LDO: “I can’t be silent. I tried. It seemed like a great tough guy thing to do though, right? The stoic hero...the guy that the rest of the world could emulate and throw a piece of their own psyche and personal struggle into, the universal symbol of victory.

I can’t do it. I’m too antsy about it.”

(Ocho presses the screen at key points, allowing the belt to become a full-on projector screen of video game goodness. He’s working through the middle stages of the game, pursuing the first star of Lethal Lava Land.)

LDO: “Not that I disagree with the ideals - duty before self, end game before ego, it’s all there. All the signposts of why this is the path to follow, why I should take a moment and consider the self-sacrifice and honor it takes to be a silent protagonist.

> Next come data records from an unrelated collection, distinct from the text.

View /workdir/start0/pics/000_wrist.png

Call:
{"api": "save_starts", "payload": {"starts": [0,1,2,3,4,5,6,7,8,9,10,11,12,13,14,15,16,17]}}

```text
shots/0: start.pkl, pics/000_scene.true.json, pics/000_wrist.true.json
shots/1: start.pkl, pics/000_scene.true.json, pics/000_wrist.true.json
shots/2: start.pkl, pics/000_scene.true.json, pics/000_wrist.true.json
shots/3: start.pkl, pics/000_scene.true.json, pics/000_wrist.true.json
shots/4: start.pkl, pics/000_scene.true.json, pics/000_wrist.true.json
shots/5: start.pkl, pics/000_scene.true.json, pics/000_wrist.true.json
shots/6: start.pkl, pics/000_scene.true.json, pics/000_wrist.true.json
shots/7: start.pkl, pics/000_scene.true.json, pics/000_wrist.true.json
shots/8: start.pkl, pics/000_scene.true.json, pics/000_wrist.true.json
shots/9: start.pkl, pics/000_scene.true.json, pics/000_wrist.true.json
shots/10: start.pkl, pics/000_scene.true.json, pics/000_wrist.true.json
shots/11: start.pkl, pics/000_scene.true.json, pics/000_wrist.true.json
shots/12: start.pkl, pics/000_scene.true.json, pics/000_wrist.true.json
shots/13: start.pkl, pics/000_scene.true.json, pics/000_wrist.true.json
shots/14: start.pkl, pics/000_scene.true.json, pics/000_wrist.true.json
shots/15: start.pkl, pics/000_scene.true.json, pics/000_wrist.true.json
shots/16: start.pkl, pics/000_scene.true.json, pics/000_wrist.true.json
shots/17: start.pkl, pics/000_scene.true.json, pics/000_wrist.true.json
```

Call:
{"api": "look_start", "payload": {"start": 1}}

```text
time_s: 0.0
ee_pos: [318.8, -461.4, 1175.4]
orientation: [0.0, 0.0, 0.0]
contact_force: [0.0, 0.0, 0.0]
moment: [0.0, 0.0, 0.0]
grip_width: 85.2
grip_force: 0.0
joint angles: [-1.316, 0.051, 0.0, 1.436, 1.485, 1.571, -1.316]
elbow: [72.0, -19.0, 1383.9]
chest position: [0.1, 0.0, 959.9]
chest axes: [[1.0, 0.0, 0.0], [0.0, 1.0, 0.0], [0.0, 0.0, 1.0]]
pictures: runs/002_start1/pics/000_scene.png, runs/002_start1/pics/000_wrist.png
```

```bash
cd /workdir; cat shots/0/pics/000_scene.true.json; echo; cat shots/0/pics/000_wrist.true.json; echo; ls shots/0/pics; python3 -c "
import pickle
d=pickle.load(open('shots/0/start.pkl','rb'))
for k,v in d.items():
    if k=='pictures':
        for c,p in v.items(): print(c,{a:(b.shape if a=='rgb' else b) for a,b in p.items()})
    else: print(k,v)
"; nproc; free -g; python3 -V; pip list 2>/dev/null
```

But the thing is - it’s not the only way. It CAN’T be the only way.

Especially in the world we currently occupy.

I will NEVER convince you, Teddy, of the fate at your doorstep. I accept that. Actions before words, and all that. The mistake is assuming I can’t back up my words, that I’m fluff - that I’m a metric ton of hype brought on by the marketing office of our beloved NFW.

But I destroy monsters. Just ask Rook Black.

And the Chromatic Dragons? Xavier Langston? They are RAVENOUS to prove that they’re major players here.

Good guys have bite too.”

(Mario pushes the Big Bully into lava, and collects his star. Ocho winks as the camera fades to black.)